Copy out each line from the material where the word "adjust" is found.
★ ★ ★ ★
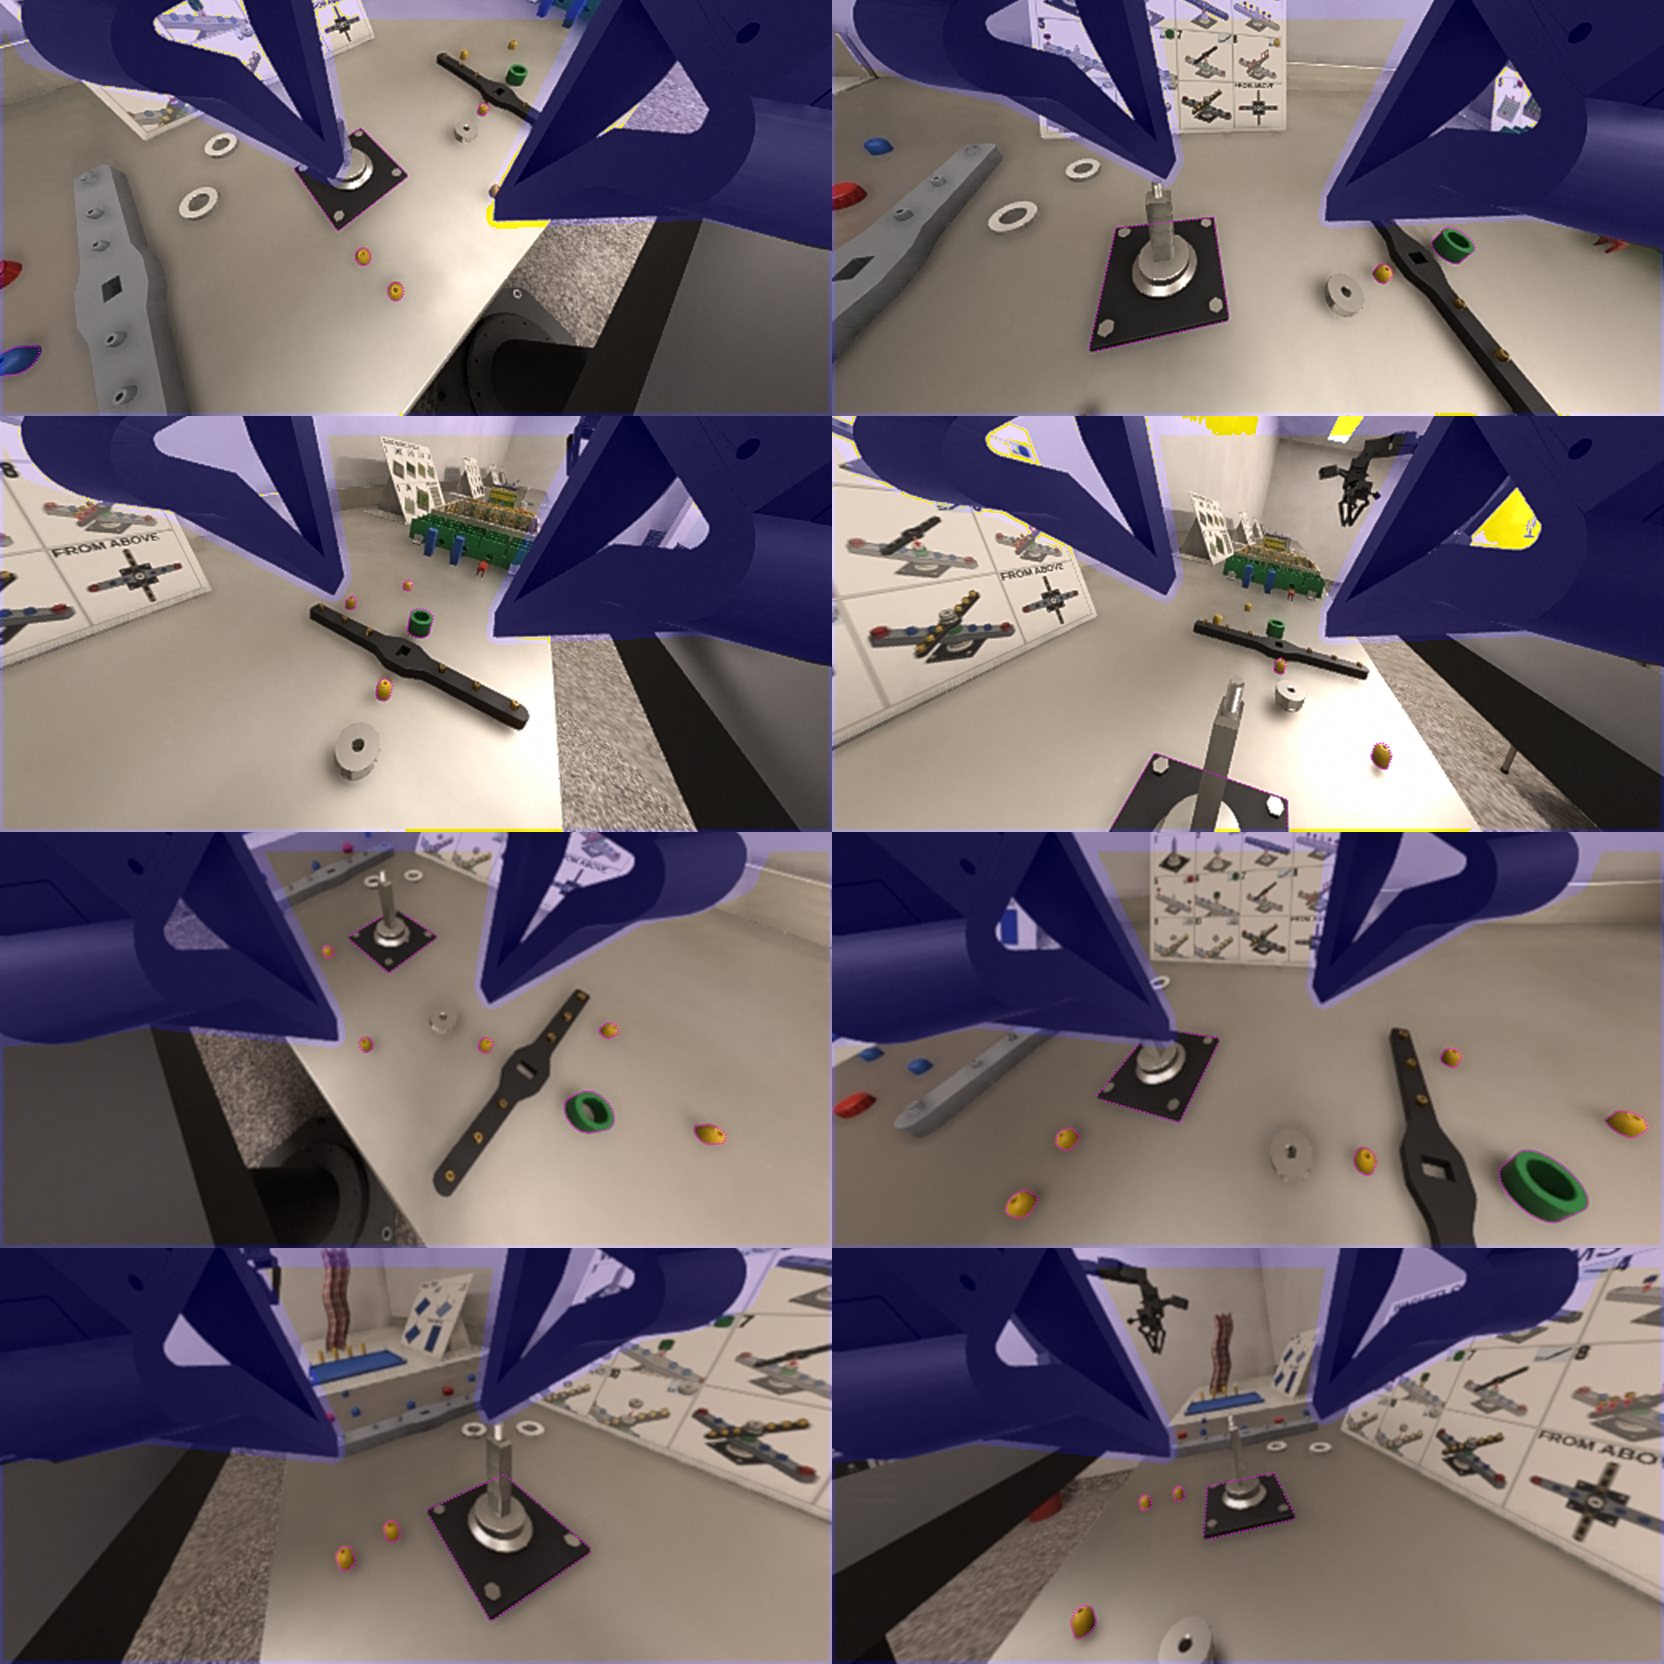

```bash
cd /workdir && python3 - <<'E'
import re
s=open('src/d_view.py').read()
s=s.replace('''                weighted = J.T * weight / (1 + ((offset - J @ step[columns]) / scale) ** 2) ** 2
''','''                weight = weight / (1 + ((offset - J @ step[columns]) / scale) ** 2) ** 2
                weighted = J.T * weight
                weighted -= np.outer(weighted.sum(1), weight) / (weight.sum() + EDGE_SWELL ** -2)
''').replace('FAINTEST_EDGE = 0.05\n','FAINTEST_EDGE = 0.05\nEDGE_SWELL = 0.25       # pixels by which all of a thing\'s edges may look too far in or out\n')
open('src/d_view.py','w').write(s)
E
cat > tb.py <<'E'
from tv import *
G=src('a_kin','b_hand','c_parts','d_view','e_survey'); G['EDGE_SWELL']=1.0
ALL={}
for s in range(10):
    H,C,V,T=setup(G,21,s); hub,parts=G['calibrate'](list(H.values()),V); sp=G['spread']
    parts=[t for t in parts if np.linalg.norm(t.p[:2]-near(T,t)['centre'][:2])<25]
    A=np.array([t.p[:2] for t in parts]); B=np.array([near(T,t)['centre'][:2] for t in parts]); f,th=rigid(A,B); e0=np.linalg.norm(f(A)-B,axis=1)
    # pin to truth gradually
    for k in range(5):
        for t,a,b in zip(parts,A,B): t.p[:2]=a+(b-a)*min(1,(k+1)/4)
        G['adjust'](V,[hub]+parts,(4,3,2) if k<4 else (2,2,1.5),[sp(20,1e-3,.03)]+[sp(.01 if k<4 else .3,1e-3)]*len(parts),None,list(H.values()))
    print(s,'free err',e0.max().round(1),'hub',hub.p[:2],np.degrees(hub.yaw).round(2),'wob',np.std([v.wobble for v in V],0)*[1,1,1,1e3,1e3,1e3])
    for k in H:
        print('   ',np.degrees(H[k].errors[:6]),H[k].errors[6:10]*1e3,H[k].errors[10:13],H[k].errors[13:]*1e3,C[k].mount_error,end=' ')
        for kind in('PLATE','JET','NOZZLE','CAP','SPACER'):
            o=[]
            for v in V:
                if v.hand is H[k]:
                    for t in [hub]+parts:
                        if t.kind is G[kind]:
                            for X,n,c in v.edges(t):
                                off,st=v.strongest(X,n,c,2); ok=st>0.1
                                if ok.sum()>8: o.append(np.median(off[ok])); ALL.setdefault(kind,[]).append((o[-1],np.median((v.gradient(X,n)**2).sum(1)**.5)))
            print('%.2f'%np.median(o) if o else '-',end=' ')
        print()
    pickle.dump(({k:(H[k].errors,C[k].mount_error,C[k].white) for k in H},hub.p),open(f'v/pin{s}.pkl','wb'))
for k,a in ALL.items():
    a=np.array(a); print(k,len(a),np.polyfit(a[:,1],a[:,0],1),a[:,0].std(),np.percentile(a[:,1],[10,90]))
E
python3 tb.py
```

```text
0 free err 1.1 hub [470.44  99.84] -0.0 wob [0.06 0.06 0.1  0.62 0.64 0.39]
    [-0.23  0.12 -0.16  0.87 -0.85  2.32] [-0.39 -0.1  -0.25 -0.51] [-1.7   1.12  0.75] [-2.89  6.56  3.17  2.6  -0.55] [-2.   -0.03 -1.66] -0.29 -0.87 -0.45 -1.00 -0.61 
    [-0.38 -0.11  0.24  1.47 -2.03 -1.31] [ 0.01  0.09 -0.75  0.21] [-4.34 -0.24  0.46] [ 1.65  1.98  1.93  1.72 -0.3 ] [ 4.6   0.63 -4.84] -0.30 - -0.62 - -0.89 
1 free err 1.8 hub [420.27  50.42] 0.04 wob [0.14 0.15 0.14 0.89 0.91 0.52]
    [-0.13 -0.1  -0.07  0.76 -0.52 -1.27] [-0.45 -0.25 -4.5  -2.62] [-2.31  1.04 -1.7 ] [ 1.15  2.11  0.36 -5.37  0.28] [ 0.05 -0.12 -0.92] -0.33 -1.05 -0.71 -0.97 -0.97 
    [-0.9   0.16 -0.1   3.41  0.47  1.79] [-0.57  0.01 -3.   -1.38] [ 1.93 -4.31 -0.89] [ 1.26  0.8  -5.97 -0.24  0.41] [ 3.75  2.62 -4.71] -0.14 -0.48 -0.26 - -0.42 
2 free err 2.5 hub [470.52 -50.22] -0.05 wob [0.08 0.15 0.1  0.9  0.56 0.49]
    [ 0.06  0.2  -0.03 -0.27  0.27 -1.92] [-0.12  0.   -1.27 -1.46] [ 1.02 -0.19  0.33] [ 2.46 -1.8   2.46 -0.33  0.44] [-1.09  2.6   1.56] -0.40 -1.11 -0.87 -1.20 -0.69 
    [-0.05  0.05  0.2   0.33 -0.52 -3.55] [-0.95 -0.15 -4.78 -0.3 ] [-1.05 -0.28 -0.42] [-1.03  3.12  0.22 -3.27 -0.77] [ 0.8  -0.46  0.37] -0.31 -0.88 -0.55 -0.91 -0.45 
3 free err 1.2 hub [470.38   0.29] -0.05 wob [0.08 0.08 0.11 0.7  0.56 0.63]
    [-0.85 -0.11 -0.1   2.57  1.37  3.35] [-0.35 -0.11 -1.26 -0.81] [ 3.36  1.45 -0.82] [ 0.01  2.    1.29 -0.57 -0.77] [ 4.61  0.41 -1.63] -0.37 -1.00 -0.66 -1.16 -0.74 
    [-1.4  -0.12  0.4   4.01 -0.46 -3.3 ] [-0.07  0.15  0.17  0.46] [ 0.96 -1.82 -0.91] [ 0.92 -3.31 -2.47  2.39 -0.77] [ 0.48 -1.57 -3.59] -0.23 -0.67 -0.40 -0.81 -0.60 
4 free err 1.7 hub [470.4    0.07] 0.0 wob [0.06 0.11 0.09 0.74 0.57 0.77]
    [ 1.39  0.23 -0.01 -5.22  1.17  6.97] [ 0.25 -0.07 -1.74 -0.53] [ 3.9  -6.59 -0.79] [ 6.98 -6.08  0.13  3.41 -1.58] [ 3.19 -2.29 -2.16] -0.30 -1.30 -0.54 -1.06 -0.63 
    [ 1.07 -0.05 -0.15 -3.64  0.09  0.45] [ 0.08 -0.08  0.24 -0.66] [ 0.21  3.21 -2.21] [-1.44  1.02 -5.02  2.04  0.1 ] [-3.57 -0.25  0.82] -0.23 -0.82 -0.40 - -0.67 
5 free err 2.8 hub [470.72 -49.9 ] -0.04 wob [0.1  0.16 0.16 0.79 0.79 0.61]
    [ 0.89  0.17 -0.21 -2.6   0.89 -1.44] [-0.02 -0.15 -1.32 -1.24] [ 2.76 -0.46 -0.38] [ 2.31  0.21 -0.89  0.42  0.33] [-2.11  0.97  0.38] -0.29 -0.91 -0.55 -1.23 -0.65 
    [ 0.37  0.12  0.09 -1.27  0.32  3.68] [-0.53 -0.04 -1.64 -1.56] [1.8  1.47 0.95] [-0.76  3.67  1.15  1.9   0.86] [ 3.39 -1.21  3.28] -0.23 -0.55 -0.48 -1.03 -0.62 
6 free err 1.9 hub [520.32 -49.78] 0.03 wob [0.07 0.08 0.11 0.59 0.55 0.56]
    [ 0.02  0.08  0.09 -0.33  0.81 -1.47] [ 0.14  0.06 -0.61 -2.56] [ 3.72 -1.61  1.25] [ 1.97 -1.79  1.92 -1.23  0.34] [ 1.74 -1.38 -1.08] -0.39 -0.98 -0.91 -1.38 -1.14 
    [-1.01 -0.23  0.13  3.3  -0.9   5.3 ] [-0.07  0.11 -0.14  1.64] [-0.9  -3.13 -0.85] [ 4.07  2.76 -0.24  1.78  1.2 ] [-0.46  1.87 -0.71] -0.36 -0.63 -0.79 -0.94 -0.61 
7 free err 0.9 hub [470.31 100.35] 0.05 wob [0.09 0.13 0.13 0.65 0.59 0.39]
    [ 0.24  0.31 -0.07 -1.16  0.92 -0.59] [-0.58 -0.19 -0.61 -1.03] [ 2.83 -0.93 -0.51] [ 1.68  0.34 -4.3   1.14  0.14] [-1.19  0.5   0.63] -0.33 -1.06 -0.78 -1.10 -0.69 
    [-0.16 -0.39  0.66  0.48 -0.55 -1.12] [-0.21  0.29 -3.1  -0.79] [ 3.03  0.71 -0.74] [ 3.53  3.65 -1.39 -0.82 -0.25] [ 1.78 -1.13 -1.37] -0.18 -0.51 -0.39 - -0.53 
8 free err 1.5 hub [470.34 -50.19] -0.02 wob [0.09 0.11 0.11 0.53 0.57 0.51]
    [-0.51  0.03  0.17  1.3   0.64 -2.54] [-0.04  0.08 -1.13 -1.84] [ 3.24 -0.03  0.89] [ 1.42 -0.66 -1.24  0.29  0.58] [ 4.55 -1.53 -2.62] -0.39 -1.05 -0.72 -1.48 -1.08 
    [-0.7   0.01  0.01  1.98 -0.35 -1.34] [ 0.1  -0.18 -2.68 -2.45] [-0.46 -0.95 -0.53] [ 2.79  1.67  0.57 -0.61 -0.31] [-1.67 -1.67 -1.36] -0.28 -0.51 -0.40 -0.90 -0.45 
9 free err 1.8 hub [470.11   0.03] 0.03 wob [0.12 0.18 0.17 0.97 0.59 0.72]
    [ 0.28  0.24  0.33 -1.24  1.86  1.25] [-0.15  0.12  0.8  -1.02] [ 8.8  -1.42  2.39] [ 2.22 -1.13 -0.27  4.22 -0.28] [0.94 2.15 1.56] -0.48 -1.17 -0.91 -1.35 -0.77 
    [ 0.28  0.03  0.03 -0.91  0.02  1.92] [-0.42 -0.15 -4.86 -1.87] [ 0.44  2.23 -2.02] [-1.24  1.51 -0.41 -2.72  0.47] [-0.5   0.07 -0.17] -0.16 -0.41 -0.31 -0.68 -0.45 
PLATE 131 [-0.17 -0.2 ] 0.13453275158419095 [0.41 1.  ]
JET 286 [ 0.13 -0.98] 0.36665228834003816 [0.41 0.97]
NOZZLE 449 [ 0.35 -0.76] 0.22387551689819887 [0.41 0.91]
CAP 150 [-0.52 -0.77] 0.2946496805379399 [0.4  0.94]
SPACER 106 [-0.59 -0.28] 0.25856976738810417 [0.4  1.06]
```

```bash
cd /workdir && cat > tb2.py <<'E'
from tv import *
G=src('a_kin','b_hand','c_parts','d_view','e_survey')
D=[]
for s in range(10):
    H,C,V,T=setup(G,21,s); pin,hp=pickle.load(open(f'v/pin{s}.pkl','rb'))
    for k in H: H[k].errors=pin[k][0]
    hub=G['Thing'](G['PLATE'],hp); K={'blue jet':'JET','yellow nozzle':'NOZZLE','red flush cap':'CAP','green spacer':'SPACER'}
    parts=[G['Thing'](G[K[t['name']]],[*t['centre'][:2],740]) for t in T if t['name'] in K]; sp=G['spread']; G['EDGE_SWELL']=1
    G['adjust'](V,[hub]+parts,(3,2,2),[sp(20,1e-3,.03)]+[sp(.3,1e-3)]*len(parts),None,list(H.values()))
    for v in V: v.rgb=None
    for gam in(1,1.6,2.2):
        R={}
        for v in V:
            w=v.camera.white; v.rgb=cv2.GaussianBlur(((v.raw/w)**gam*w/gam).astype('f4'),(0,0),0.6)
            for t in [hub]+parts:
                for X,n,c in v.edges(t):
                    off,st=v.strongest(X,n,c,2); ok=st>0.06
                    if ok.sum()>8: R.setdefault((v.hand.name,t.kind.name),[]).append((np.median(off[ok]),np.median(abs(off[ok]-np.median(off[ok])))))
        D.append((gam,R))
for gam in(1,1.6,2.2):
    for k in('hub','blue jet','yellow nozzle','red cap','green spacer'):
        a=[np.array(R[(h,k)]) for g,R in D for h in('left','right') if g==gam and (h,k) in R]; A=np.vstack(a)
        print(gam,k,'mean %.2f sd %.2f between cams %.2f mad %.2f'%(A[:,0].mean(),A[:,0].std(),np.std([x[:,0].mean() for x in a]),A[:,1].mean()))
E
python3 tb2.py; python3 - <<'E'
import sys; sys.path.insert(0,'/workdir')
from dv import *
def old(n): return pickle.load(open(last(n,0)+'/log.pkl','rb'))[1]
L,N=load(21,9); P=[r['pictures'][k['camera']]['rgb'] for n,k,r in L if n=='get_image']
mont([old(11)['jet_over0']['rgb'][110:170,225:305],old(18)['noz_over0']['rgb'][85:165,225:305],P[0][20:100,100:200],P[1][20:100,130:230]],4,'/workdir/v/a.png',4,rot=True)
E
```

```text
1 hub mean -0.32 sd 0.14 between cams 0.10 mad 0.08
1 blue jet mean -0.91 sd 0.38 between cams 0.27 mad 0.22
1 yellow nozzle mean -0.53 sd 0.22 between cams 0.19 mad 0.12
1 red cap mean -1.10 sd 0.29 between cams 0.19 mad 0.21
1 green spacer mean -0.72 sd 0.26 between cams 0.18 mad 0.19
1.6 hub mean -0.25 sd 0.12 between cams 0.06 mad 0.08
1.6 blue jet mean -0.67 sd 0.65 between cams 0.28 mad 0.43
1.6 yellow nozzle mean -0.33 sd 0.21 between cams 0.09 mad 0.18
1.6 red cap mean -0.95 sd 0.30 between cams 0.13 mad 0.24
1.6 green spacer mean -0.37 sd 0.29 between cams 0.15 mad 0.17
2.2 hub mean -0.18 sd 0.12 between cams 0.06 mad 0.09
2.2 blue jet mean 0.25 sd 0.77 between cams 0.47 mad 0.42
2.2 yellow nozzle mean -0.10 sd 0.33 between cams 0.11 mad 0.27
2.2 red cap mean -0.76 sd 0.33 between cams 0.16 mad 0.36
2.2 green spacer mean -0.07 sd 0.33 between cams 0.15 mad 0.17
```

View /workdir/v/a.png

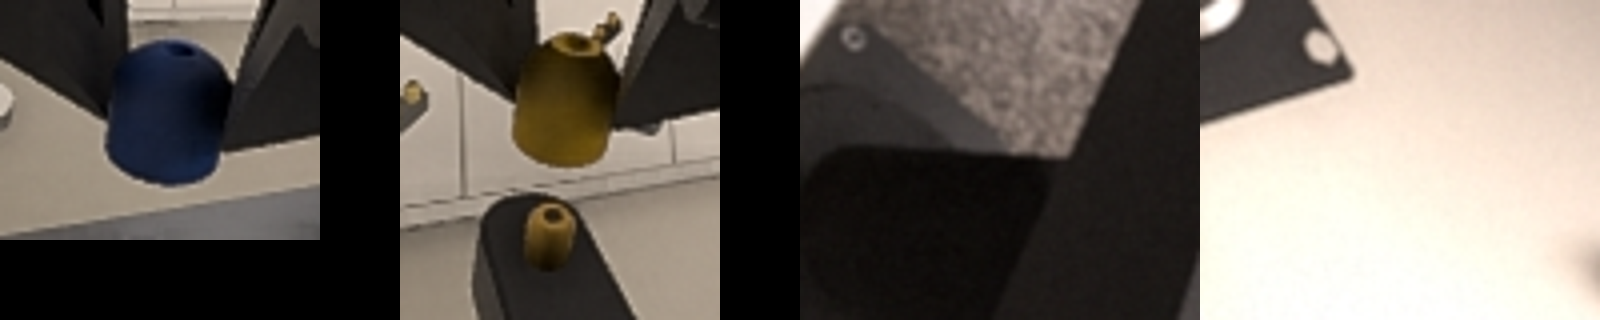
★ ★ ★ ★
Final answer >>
        G['adjust'](V,[hub]+parts,(4,3,2) if k<4 else (2,2,1.5),[sp(20,1e-3,.03)]+[sp(.01 if k<4 else .3,1e-3)]*len(parts),None,list(H.values()))
    G['adjust'](V,[hub]+parts,(3,2,2),[sp(20,1e-3,.03)]+[sp(.3,1e-3)]*len(parts),None,list(H.values()))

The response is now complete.